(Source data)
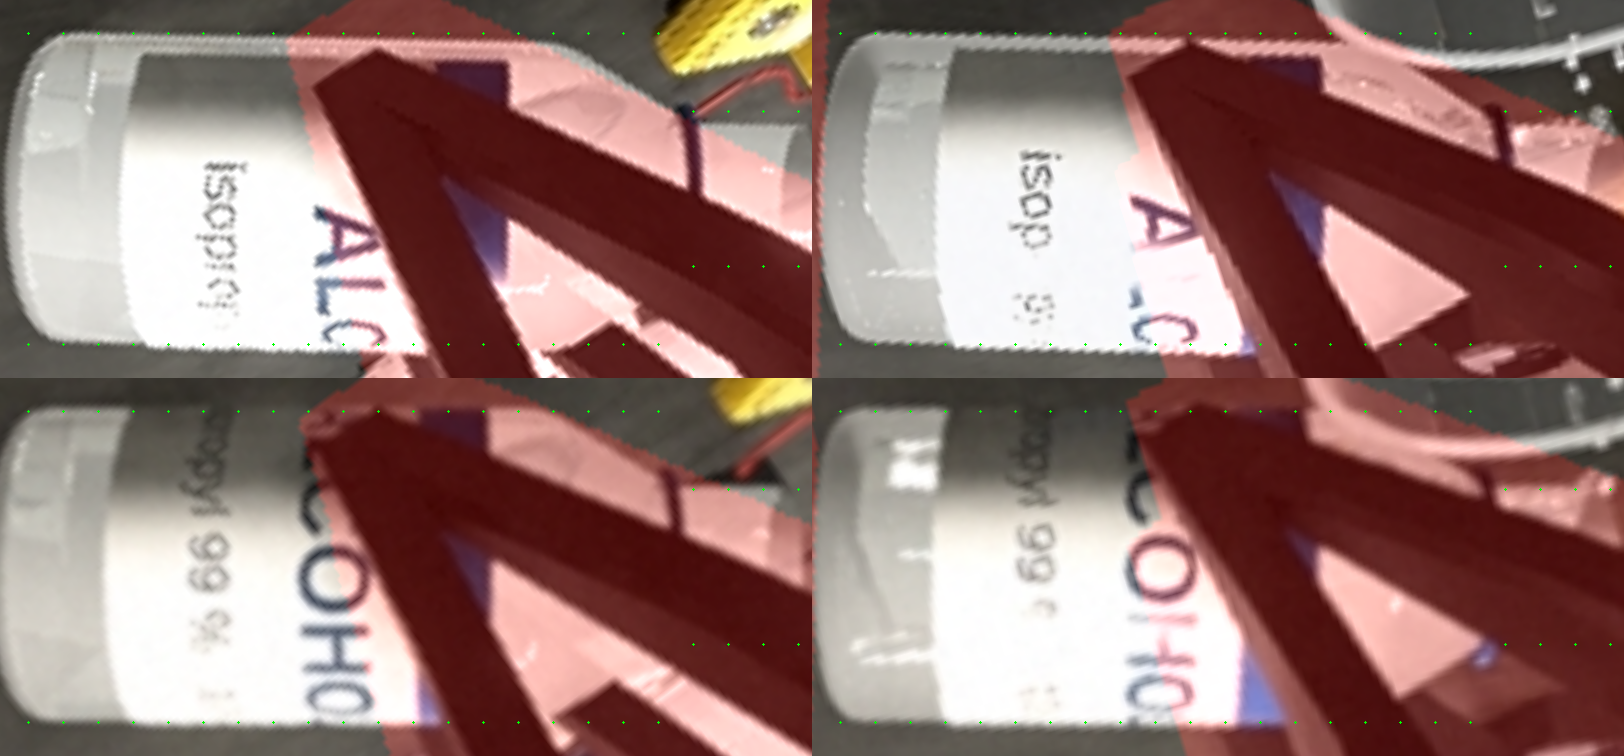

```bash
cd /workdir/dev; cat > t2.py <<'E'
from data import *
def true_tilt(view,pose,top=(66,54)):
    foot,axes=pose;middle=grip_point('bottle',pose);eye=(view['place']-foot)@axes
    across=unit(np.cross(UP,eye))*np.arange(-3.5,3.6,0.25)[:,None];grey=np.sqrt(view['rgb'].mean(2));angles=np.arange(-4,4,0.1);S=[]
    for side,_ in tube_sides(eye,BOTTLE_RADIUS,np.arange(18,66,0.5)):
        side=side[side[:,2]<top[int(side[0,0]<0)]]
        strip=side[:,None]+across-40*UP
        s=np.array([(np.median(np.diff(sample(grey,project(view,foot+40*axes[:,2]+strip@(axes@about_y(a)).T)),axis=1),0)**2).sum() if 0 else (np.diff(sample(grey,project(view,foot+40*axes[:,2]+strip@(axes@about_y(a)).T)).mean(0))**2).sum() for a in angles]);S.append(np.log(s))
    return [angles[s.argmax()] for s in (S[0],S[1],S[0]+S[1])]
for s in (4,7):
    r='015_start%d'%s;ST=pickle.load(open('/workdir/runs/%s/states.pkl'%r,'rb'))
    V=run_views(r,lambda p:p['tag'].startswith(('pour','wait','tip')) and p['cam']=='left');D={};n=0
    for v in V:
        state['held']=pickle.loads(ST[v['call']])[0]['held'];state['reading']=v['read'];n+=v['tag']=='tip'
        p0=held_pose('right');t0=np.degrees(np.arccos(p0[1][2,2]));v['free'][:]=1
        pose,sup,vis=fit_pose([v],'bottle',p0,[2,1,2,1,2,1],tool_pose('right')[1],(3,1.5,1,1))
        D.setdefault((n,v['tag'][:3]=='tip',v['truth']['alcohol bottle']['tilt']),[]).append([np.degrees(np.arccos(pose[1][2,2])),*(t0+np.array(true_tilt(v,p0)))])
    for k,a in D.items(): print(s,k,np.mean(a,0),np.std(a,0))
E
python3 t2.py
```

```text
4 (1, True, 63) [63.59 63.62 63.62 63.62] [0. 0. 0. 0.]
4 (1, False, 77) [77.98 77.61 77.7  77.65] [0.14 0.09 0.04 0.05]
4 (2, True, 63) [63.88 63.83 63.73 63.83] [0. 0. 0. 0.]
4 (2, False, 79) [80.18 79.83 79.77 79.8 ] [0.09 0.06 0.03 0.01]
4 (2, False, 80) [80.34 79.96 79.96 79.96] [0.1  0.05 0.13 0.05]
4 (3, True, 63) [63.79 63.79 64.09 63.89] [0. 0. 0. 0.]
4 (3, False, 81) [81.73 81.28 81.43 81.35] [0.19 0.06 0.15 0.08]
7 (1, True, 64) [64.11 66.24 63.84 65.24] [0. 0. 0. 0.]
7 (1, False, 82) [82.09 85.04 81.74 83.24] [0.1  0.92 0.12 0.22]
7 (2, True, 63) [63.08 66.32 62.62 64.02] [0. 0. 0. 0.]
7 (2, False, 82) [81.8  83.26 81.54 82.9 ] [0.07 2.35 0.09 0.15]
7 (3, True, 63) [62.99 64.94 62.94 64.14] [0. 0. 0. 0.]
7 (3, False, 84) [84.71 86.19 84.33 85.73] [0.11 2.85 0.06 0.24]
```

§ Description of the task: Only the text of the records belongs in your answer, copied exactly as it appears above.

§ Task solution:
```bash
cd /workdir/dev; cat > t2.py <<'E'
from data import *
def true_tilt(view,pose,top=(66,54)):
    foot,axes=pose;middle=grip_point('bottle',pose);eye=(view['place']-foot)@axes
    across=unit(np.cross(UP,eye))*np.arange(-3.5,3.6,0.25)[:,None];grey=np.sqrt(view['rgb'].mean(2));angles=np.arange(-4,4,0.1);S=[]
    for side,_ in tube_sides(eye,BOTTLE_RADIUS,np.arange(18,66,0.5)):
        side=side[side[:,2]<top[int(side[0,0]<0)]]
        strip=side[:,None]+across-40*UP
        s=np.array([(np.median(np.diff(sample(grey,project(view,foot+40*axes[:,2]+strip@(axes@about_y(a)).T)),axis=1),0)**2).sum() if 0 else (np.diff(sample(grey,project(view,foot+40*axes[:,2]+strip@(axes@about_y(a)).T)).mean(0))**2).sum() for a in angles]);S.append(np.log(s))
    return [angles[s.argmax()] for s in (S[0],S[1],S[0]+S[1])]
for s in (4,7):
    r='015_start%d'%s;ST=pickle.load(open('/workdir/runs/%s/states.pkl'%r,'rb'))
    V=run_views(r,lambda p:p['tag'].startswith(('pour','wait','tip')) and p['cam']=='left');D={};n=0
    for v in V:
        state['held']=pickle.loads(ST[v['call']])[0]['held'];state['reading']=v['read'];n+=v['tag']=='tip'
        p0=held_pose('right');t0=np.degrees(np.arccos(p0[1][2,2]));v['free'][:]=1
        pose,sup,vis=fit_pose([v],'bottle',p0,[2,1,2,1,2,1],tool_pose('right')[1],(3,1.5,1,1))
        D.setdefault((n,v['tag'][:3]=='tip',v['truth']['alcohol bottle']['tilt']),[]).append([np.degrees(np.arccos(pose[1][2,2])),*(t0+np.array(true_tilt(v,p0)))])
    for k,a in D.items(): print(s,k,np.mean(a,0),np.std(a,0))
E
python3 t2.py
```

```text
4 (1, True, 63) [63.59 63.62 63.62 63.62] [0. 0. 0. 0.]
4 (1, False, 77) [77.98 77.61 77.7  77.65] [0.14 0.09 0.04 0.05]
4 (2, True, 63) [63.88 63.83 63.73 63.83] [0. 0. 0. 0.]
4 (2, False, 79) [80.18 79.83 79.77 79.8 ] [0.09 0.06 0.03 0.01]
4 (2, False, 80) [80.34 79.96 79.96 79.96] [0.1  0.05 0.13 0.05]
4 (3, True, 63) [63.79 63.79 64.09 63.89] [0. 0. 0. 0.]
4 (3, False, 81) [81.73 81.28 81.43 81.35] [0.19 0.06 0.15 0.08]
7 (1, True, 64) [64.11 66.24 63.84 65.24] [0. 0. 0. 0.]
7 (1, False, 82) [82.09 85.04 81.74 83.24] [0.1  0.92 0.12 0.22]
7 (2, True, 63) [63.08 66.32 62.62 64.02] [0. 0. 0. 0.]
7 (2, False, 82) [81.8  83.26 81.54 82.9 ] [0.07 2.35 0.09 0.15]
7 (3, True, 63) [62.99 64.94 62.94 64.14] [0. 0. 0. 0.]
7 (3, False, 84) [84.71 86.19 84.33 85.73] [0.11 2.85 0.06 0.24]
```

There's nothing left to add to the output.